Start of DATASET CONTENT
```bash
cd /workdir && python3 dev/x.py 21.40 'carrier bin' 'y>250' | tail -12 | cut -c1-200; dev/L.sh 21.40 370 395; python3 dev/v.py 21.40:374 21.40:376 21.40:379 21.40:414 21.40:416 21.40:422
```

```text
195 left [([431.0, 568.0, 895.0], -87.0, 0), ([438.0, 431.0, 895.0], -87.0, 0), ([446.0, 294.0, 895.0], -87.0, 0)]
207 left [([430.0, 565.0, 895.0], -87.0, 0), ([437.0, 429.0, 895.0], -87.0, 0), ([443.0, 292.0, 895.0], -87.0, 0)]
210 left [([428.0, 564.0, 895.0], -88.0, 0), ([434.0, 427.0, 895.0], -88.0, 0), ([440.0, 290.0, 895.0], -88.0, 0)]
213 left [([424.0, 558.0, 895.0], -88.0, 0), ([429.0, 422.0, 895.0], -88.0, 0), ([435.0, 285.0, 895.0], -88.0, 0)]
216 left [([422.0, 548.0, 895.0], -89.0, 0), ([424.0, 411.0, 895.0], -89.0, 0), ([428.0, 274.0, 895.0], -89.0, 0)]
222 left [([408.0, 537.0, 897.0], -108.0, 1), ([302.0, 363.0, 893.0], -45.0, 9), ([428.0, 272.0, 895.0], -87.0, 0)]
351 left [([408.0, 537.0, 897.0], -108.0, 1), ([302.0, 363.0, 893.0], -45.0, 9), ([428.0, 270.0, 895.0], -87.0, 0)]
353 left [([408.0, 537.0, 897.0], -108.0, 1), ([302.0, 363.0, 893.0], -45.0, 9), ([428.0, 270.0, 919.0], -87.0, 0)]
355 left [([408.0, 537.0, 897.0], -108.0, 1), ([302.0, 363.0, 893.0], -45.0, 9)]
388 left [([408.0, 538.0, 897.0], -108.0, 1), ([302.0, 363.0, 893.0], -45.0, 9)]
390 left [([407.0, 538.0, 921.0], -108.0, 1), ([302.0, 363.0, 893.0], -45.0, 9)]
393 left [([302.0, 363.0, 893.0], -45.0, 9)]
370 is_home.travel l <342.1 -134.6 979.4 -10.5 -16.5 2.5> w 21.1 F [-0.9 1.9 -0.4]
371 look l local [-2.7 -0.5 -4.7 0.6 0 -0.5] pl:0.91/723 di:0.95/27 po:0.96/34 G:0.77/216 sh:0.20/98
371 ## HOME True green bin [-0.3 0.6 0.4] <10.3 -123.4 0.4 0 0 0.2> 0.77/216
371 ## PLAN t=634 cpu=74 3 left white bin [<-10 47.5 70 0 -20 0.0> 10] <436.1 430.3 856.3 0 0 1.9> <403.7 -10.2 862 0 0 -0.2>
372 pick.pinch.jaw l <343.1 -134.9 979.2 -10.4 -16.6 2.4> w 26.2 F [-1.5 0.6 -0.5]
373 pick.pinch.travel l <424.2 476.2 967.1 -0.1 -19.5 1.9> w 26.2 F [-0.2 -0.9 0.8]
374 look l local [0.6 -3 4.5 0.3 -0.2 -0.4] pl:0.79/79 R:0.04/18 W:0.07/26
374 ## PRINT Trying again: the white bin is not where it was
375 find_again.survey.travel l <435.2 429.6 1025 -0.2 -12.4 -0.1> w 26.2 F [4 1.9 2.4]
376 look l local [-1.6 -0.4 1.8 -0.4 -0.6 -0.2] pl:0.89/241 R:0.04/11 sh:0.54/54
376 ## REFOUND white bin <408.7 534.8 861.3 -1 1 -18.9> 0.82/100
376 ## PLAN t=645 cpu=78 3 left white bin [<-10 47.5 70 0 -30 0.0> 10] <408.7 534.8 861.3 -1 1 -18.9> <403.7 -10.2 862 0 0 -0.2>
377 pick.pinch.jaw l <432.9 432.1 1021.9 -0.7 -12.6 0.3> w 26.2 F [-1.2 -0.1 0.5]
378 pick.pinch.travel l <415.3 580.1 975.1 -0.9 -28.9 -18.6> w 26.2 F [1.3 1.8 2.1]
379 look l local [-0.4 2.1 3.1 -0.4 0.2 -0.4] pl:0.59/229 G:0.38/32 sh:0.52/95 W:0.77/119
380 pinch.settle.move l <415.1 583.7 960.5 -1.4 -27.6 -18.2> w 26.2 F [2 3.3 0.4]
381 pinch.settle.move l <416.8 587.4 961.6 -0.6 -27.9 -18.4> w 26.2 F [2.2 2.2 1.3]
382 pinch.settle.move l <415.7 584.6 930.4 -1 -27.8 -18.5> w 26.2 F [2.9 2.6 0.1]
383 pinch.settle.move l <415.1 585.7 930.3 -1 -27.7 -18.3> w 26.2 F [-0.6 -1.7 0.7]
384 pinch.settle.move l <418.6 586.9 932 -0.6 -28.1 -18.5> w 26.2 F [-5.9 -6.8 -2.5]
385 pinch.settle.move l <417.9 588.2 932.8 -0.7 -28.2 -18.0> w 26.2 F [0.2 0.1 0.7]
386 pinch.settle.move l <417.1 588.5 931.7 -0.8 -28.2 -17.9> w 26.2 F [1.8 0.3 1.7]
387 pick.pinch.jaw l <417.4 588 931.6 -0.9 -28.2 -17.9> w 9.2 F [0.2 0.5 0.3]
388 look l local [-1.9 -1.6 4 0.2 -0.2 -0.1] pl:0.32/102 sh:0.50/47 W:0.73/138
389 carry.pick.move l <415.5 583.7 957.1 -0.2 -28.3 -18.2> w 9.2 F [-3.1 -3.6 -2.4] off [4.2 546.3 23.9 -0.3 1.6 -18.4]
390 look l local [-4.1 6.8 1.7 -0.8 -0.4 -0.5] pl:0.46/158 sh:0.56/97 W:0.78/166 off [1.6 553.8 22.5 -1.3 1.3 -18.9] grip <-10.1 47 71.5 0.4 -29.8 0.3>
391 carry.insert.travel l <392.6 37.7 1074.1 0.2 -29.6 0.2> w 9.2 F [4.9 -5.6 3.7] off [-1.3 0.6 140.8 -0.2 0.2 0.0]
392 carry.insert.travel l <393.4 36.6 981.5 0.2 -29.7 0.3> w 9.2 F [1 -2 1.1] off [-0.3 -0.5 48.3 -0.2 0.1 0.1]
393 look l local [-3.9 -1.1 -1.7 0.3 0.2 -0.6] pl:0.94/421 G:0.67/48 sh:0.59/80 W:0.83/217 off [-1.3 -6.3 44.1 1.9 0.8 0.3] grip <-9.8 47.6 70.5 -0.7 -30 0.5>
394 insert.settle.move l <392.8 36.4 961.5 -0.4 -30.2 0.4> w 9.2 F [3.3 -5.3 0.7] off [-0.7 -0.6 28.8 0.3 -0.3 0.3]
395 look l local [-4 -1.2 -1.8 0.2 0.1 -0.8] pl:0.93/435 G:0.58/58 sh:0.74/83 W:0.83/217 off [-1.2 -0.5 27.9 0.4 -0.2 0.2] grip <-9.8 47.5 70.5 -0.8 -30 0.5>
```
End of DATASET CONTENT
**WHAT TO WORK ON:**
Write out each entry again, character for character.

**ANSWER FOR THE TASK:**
```bash
cd /workdir && python3 dev/x.py 21.40 'carrier bin' 'y>250' | tail -12 | cut -c1-200; dev/L.sh 21.40 370 395; python3 dev/v.py 21.40:374 21.40:376 21.40:379 21.40:414 21.40:416 21.40:422
```

```text
195 left [([431.0, 568.0, 895.0], -87.0, 0), ([438.0, 431.0, 895.0], -87.0, 0), ([446.0, 294.0, 895.0], -87.0, 0)]
207 left [([430.0, 565.0, 895.0], -87.0, 0), ([437.0, 429.0, 895.0], -87.0, 0), ([443.0, 292.0, 895.0], -87.0, 0)]
210 left [([428.0, 564.0, 895.0], -88.0, 0), ([434.0, 427.0, 895.0], -88.0, 0), ([440.0, 290.0, 895.0], -88.0, 0)]
213 left [([424.0, 558.0, 895.0], -88.0, 0), ([429.0, 422.0, 895.0], -88.0, 0), ([435.0, 285.0, 895.0], -88.0, 0)]
216 left [([422.0, 548.0, 895.0], -89.0, 0), ([424.0, 411.0, 895.0], -89.0, 0), ([428.0, 274.0, 895.0], -89.0, 0)]
222 left [([408.0, 537.0, 897.0], -108.0, 1), ([302.0, 363.0, 893.0], -45.0, 9), ([428.0, 272.0, 895.0], -87.0, 0)]
351 left [([408.0, 537.0, 897.0], -108.0, 1), ([302.0, 363.0, 893.0], -45.0, 9), ([428.0, 270.0, 895.0], -87.0, 0)]
353 left [([408.0, 537.0, 897.0], -108.0, 1), ([302.0, 363.0, 893.0], -45.0, 9), ([428.0, 270.0, 919.0], -87.0, 0)]
355 left [([408.0, 537.0, 897.0], -108.0, 1), ([302.0, 363.0, 893.0], -45.0, 9)]
388 left [([408.0, 538.0, 897.0], -108.0, 1), ([302.0, 363.0, 893.0], -45.0, 9)]
390 left [([407.0, 538.0, 921.0], -108.0, 1), ([302.0, 363.0, 893.0], -45.0, 9)]
393 left [([302.0, 363.0, 893.0], -45.0, 9)]
370 is_home.travel l <342.1 -134.6 979.4 -10.5 -16.5 2.5> w 21.1 F [-0.9 1.9 -0.4]
371 look l local [-2.7 -0.5 -4.7 0.6 0 -0.5] pl:0.91/723 di:0.95/27 po:0.96/34 G:0.77/216 sh:0.20/98
371 ## HOME True green bin [-0.3 0.6 0.4] <10.3 -123.4 0.4 0 0 0.2> 0.77/216
371 ## PLAN t=634 cpu=74 3 left white bin [<-10 47.5 70 0 -20 0.0> 10] <436.1 430.3 856.3 0 0 1.9> <403.7 -10.2 862 0 0 -0.2>
372 pick.pinch.jaw l <343.1 -134.9 979.2 -10.4 -16.6 2.4> w 26.2 F [-1.5 0.6 -0.5]
373 pick.pinch.travel l <424.2 476.2 967.1 -0.1 -19.5 1.9> w 26.2 F [-0.2 -0.9 0.8]
374 look l local [0.6 -3 4.5 0.3 -0.2 -0.4] pl:0.79/79 R:0.04/18 W:0.07/26
374 ## PRINT Trying again: the white bin is not where it was
375 find_again.survey.travel l <435.2 429.6 1025 -0.2 -12.4 -0.1> w 26.2 F [4 1.9 2.4]
376 look l local [-1.6 -0.4 1.8 -0.4 -0.6 -0.2] pl:0.89/241 R:0.04/11 sh:0.54/54
376 ## REFOUND white bin <408.7 534.8 861.3 -1 1 -18.9> 0.82/100
376 ## PLAN t=645 cpu=78 3 left white bin [<-10 47.5 70 0 -30 0.0> 10] <408.7 534.8 861.3 -1 1 -18.9> <403.7 -10.2 862 0 0 -0.2>
377 pick.pinch.jaw l <432.9 432.1 1021.9 -0.7 -12.6 0.3> w 26.2 F [-1.2 -0.1 0.5]
378 pick.pinch.travel l <415.3 580.1 975.1 -0.9 -28.9 -18.6> w 26.2 F [1.3 1.8 2.1]
379 look l local [-0.4 2.1 3.1 -0.4 0.2 -0.4] pl:0.59/229 G:0.38/32 sh:0.52/95 W:0.77/119
380 pinch.settle.move l <415.1 583.7 960.5 -1.4 -27.6 -18.2> w 26.2 F [2 3.3 0.4]
381 pinch.settle.move l <416.8 587.4 961.6 -0.6 -27.9 -18.4> w 26.2 F [2.2 2.2 1.3]
382 pinch.settle.move l <415.7 584.6 930.4 -1 -27.8 -18.5> w 26.2 F [2.9 2.6 0.1]
383 pinch.settle.move l <415.1 585.7 930.3 -1 -27.7 -18.3> w 26.2 F [-0.6 -1.7 0.7]
384 pinch.settle.move l <418.6 586.9 932 -0.6 -28.1 -18.5> w 26.2 F [-5.9 -6.8 -2.5]
385 pinch.settle.move l <417.9 588.2 932.8 -0.7 -28.2 -18.0> w 26.2 F [0.2 0.1 0.7]
386 pinch.settle.move l <417.1 588.5 931.7 -0.8 -28.2 -17.9> w 26.2 F [1.8 0.3 1.7]
387 pick.pinch.jaw l <417.4 588 931.6 -0.9 -28.2 -17.9> w 9.2 F [0.2 0.5 0.3]
388 look l local [-1.9 -1.6 4 0.2 -0.2 -0.1] pl:0.32/102 sh:0.50/47 W:0.73/138
389 carry.pick.move l <415.5 583.7 957.1 -0.2 -28.3 -18.2> w 9.2 F [-3.1 -3.6 -2.4] off [4.2 546.3 23.9 -0.3 1.6 -18.4]
390 look l local [-4.1 6.8 1.7 -0.8 -0.4 -0.5] pl:0.46/158 sh:0.56/97 W:0.78/166 off [1.6 553.8 22.5 -1.3 1.3 -18.9] grip <-10.1 47 71.5 0.4 -29.8 0.3>
391 carry.insert.travel l <392.6 37.7 1074.1 0.2 -29.6 0.2> w 9.2 F [4.9 -5.6 3.7] off [-1.3 0.6 140.8 -0.2 0.2 0.0]
392 carry.insert.travel l <393.4 36.6 981.5 0.2 -29.7 0.3> w 9.2 F [1 -2 1.1] off [-0.3 -0.5 48.3 -0.2 0.1 0.1]
393 look l local [-3.9 -1.1 -1.7 0.3 0.2 -0.6] pl:0.94/421 G:0.67/48 sh:0.59/80 W:0.83/217 off [-1.3 -6.3 44.1 1.9 0.8 0.3] grip <-9.8 47.6 70.5 -0.7 -30 0.5>
394 insert.settle.move l <392.8 36.4 961.5 -0.4 -30.2 0.4> w 9.2 F [3.3 -5.3 0.7] off [-0.7 -0.6 28.8 0.3 -0.3 0.3]
395 look l local [-4 -1.2 -1.8 0.2 0.1 -0.8] pl:0.93/435 G:0.58/58 sh:0.74/83 W:0.83/217 off [-1.2 -0.5 27.9 0.4 -0.2 0.2] grip <-9.8 47.5 70.5 -0.8 -30 0.5>
```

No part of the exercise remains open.